Monday, November 13, 2006

You can take the man out of Medill, but...

Howdy, everybody. I think, in this crowd, none of us need any introduction; but I thought I should say hello first. Long time, no see. A little bit of an update: I live in Orlando now, and I am a news designer for the Sentinel. And if any of you want to come to the Happiest City on Earth, mi sofa es su casa.

Now, to brass tacks.

For my first post, I wanted to share with you all a great, and Evanston-related, story that has been making its rounds here in Orlando. Anybody remember the temple across the street from Harris? That'd be Sigma Alpha Epsilon's national headquarters. But lately, they've had to focus their attention on their University of Central Florida chapter, here in Orlando:

Police called to a University of Central Florida fraternity house last week found young men crawling on hands and knees, screaming profanely and wearing women's underwear, fairy wings and a diaper.

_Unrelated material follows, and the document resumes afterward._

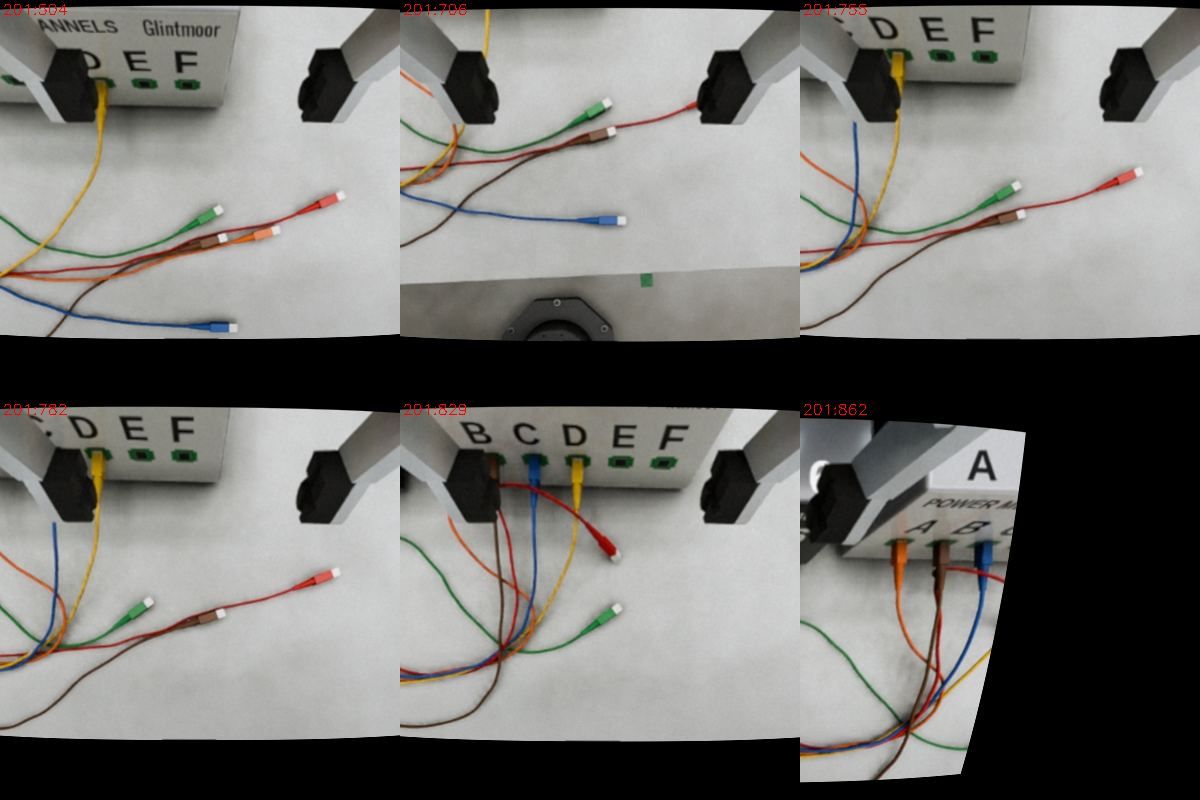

University police released this account of the incident Thursday, the same day the national headquarters of Sigma Alpha Epsilon suspended the UCF chapter pending its own investigation of how three men at the house ended up being taken to a hospital.

[...]

UCF police responded early Oct. 26 to the on-campus fraternity house, which sports a large gold lion statue out front and purple doors. Officers heard weeping, moaning and "aggressive screaming," according to their report.

At first, investigators were told they could not go inside because a "ritual" was being performed, police said. When officers entered, they saw seven or eight crawling men wearing bras and women's underpants and one man sobbing on the floor and wearing a rainbow-colored wig and a diaper.

One man wearing a pink tank top, women's underwear and a blond wig lay on the floor vomiting while another participant held his head up, the report states.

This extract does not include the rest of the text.